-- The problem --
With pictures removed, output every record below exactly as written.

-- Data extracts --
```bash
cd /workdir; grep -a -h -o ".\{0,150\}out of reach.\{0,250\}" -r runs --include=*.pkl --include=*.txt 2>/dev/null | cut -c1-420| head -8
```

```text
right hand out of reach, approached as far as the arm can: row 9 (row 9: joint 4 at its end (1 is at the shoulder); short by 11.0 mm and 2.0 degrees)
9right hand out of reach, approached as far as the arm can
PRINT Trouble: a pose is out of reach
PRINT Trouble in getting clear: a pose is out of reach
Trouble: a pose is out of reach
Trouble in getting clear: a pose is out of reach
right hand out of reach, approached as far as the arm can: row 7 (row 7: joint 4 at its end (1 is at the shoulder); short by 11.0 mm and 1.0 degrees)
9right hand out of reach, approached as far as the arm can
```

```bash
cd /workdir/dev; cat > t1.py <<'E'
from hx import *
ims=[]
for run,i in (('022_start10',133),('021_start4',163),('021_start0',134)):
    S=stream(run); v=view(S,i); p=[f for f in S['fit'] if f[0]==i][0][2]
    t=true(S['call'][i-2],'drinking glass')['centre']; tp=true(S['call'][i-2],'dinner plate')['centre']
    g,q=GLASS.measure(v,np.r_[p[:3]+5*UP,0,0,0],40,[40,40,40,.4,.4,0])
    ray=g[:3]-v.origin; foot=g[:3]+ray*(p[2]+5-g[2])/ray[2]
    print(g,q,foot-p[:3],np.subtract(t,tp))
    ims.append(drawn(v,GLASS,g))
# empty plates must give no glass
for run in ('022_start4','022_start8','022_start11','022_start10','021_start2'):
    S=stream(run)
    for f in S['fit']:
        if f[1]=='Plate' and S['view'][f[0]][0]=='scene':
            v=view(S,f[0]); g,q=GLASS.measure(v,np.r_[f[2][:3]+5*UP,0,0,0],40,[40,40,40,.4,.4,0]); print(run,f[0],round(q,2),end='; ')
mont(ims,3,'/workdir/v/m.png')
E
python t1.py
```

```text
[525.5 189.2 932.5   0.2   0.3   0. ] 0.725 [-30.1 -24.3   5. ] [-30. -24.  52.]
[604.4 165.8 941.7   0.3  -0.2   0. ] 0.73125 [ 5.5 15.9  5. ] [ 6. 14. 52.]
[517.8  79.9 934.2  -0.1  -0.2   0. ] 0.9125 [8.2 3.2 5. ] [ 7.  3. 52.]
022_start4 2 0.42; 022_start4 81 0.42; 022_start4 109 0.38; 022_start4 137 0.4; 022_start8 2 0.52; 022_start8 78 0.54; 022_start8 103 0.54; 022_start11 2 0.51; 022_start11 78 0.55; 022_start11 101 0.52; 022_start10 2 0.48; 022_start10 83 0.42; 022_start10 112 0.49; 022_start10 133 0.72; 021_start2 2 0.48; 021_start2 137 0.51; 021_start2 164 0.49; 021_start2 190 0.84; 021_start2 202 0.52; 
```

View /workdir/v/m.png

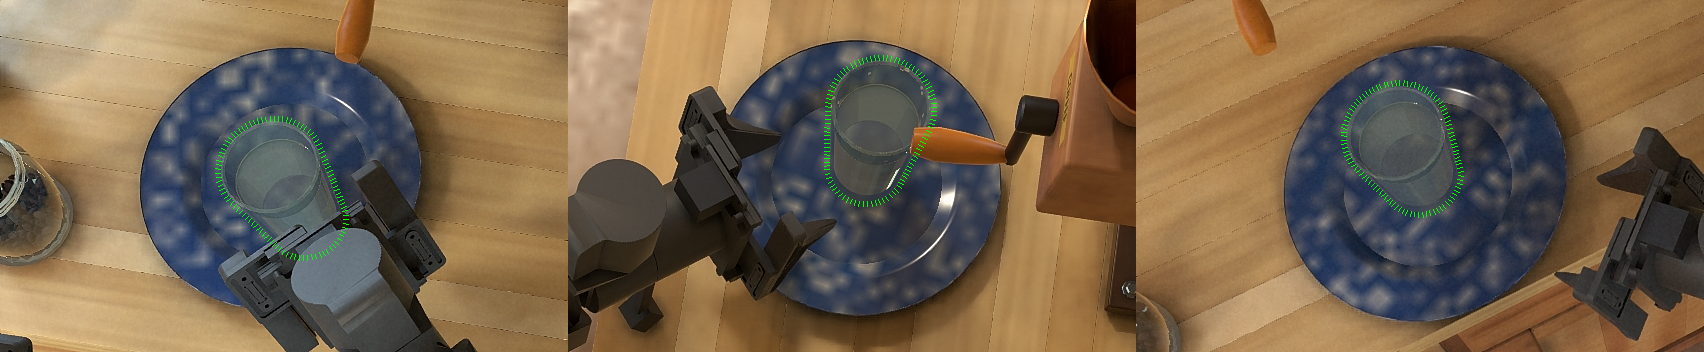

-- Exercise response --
```bash
cd /workdir; grep -a -h -o ".\{0,150\}out of reach.\{0,250\}" -r runs --include=*.pkl --include=*.txt 2>/dev/null | cut -c1-420| head -8
```

```text
right hand out of reach, approached as far as the arm can: row 9 (row 9: joint 4 at its end (1 is at the shoulder); short by 11.0 mm and 2.0 degrees)
9right hand out of reach, approached as far as the arm can
PRINT Trouble: a pose is out of reach
PRINT Trouble in getting clear: a pose is out of reach
Trouble: a pose is out of reach
Trouble in getting clear: a pose is out of reach
right hand out of reach, approached as far as the arm can: row 7 (row 7: joint 4 at its end (1 is at the shoulder); short by 11.0 mm and 1.0 degrees)
9right hand out of reach, approached as far as the arm can
```

```bash
cd /workdir/dev; cat > t1.py <<'E'
from hx import *
ims=[]
for run,i in (('022_start10',133),('021_start4',163),('021_start0',134)):
    S=stream(run); v=view(S,i); p=[f for f in S['fit'] if f[0]==i][0][2]
    t=true(S['call'][i-2],'drinking glass')['centre']; tp=true(S['call'][i-2],'dinner plate')['centre']
    g,q=GLASS.measure(v,np.r_[p[:3]+5*UP,0,0,0],40,[40,40,40,.4,.4,0])
    ray=g[:3]-v.origin; foot=g[:3]+ray*(p[2]+5-g[2])/ray[2]
    print(g,q,foot-p[:3],np.subtract(t,tp))
    ims.append(drawn(v,GLASS,g))
# empty plates must give no glass
for run in ('022_start4','022_start8','022_start11','022_start10','021_start2'):
    S=stream(run)
    for f in S['fit']:
        if f[1]=='Plate' and S['view'][f[0]][0]=='scene':
            v=view(S,f[0]); g,q=GLASS.measure(v,np.r_[f[2][:3]+5*UP,0,0,0],40,[40,40,40,.4,.4,0]); print(run,f[0],round(q,2),end='; ')
mont(ims,3,'/workdir/v/m.png')
E
python t1.py
```

```text
[525.5 189.2 932.5   0.2   0.3   0. ] 0.725 [-30.1 -24.3   5. ] [-30. -24.  52.]
[604.4 165.8 941.7   0.3  -0.2   0. ] 0.73125 [ 5.5 15.9  5. ] [ 6. 14. 52.]
[517.8  79.9 934.2  -0.1  -0.2   0. ] 0.9125 [8.2 3.2 5. ] [ 7.  3. 52.]
022_start4 2 0.42; 022_start4 81 0.42; 022_start4 109 0.38; 022_start4 137 0.4; 022_start8 2 0.52; 022_start8 78 0.54; 022_start8 103 0.54; 022_start11 2 0.51; 022_start11 78 0.55; 022_start11 101 0.52; 022_start10 2 0.48; 022_start10 83 0.42; 022_start10 112 0.49; 022_start10 133 0.72; 021_start2 2 0.48; 021_start2 137 0.51; 021_start2 164 0.49; 021_start2 190 0.84; 021_start2 202 0.52; 
```

View /workdir/v/m.png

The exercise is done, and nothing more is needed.